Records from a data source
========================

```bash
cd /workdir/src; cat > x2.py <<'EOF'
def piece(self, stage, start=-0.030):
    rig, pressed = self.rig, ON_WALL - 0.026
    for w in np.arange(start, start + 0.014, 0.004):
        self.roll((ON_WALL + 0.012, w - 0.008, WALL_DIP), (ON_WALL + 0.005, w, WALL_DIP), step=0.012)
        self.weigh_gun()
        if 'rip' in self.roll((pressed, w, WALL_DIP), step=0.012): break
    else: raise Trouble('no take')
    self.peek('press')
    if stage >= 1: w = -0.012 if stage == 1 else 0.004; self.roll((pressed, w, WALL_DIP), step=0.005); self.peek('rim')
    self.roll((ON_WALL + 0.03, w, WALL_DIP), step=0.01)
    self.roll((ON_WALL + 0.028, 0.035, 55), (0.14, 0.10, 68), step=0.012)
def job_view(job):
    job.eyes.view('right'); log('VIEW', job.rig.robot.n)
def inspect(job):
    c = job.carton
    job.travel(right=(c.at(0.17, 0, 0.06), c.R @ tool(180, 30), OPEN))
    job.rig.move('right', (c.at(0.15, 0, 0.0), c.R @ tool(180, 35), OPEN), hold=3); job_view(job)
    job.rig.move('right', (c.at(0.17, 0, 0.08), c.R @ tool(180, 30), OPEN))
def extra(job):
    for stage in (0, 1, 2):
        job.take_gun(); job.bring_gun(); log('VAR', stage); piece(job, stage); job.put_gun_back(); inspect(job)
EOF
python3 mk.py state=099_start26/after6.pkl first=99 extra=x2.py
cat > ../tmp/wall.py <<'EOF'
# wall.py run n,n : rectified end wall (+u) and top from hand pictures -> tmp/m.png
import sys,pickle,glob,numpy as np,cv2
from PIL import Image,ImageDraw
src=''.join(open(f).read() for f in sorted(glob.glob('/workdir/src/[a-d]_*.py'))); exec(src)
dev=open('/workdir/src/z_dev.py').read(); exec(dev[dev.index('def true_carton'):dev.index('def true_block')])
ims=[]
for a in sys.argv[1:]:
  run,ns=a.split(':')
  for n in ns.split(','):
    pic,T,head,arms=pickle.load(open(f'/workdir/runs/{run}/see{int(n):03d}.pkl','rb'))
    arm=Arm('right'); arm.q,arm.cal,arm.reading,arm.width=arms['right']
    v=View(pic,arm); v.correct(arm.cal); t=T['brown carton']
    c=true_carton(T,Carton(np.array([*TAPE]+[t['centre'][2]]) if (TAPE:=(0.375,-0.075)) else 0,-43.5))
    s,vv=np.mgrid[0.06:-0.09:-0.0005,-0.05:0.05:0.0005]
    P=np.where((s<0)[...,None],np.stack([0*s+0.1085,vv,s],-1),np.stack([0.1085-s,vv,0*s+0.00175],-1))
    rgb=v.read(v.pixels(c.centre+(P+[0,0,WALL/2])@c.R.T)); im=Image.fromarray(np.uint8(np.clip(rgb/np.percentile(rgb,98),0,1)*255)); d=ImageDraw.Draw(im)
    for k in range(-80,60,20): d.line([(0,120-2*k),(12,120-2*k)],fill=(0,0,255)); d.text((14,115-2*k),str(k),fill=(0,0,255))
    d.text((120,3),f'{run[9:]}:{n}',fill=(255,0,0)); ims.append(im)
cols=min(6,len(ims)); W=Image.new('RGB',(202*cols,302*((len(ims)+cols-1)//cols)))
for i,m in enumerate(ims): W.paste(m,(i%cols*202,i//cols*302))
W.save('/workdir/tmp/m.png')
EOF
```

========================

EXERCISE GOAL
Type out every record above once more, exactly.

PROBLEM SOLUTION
```bash
cd /workdir/src; cat > x2.py <<'EOF'
def piece(self, stage, start=-0.030):
    rig, pressed = self.rig, ON_WALL - 0.026
    for w in np.arange(start, start + 0.014, 0.004):
        self.roll((ON_WALL + 0.012, w - 0.008, WALL_DIP), (ON_WALL + 0.005, w, WALL_DIP), step=0.012)
        self.weigh_gun()
        if 'rip' in self.roll((pressed, w, WALL_DIP), step=0.012): break
    else: raise Trouble('no take')
    self.peek('press')
    if stage >= 1: w = -0.012 if stage == 1 else 0.004; self.roll((pressed, w, WALL_DIP), step=0.005); self.peek('rim')
    self.roll((ON_WALL + 0.03, w, WALL_DIP), step=0.01)
    self.roll((ON_WALL + 0.028, 0.035, 55), (0.14, 0.10, 68), step=0.012)
def job_view(job):
    job.eyes.view('right'); log('VIEW', job.rig.robot.n)
def inspect(job):
    c = job.carton
    job.travel(right=(c.at(0.17, 0, 0.06), c.R @ tool(180, 30), OPEN))
    job.rig.move('right', (c.at(0.15, 0, 0.0), c.R @ tool(180, 35), OPEN), hold=3); job_view(job)
    job.rig.move('right', (c.at(0.17, 0, 0.08), c.R @ tool(180, 30), OPEN))
def extra(job):
    for stage in (0, 1, 2):
        job.take_gun(); job.bring_gun(); log('VAR', stage); piece(job, stage); job.put_gun_back(); inspect(job)
EOF
python3 mk.py state=099_start26/after6.pkl first=99 extra=x2.py
cat > ../tmp/wall.py <<'EOF'
# wall.py run n,n : rectified end wall (+u) and top from hand pictures -> tmp/m.png
import sys,pickle,glob,numpy as np,cv2
from PIL import Image,ImageDraw
src=''.join(open(f).read() for f in sorted(glob.glob('/workdir/src/[a-d]_*.py'))); exec(src)
dev=open('/workdir/src/z_dev.py').read(); exec(dev[dev.index('def true_carton'):dev.index('def true_block')])
ims=[]
for a in sys.argv[1:]:
  run,ns=a.split(':')
  for n in ns.split(','):
    pic,T,head,arms=pickle.load(open(f'/workdir/runs/{run}/see{int(n):03d}.pkl','rb'))
    arm=Arm('right'); arm.q,arm.cal,arm.reading,arm.width=arms['right']
    v=View(pic,arm); v.correct(arm.cal); t=T['brown carton']
    c=true_carton(T,Carton(np.array([*TAPE]+[t['centre'][2]]) if (TAPE:=(0.375,-0.075)) else 0,-43.5))
    s,vv=np.mgrid[0.06:-0.09:-0.0005,-0.05:0.05:0.0005]
    P=np.where((s<0)[...,None],np.stack([0*s+0.1085,vv,s],-1),np.stack([0.1085-s,vv,0*s+0.00175],-1))
    rgb=v.read(v.pixels(c.centre+(P+[0,0,WALL/2])@c.R.T)); im=Image.fromarray(np.uint8(np.clip(rgb/np.percentile(rgb,98),0,1)*255)); d=ImageDraw.Draw(im)
    for k in range(-80,60,20): d.line([(0,120-2*k),(12,120-2*k)],fill=(0,0,255)); d.text((14,115-2*k),str(k),fill=(0,0,255))
    d.text((120,3),f'{run[9:]}:{n}',fill=(255,0,0)); ims.append(im)
cols=min(6,len(ims)); W=Image.new('RGB',(202*cols,302*((len(ims)+cols-1)//cols)))
for i,m in enumerate(ims): W.paste(m,(i%cols*202,i//cols*302))
W.save('/workdir/tmp/m.png')
EOF
```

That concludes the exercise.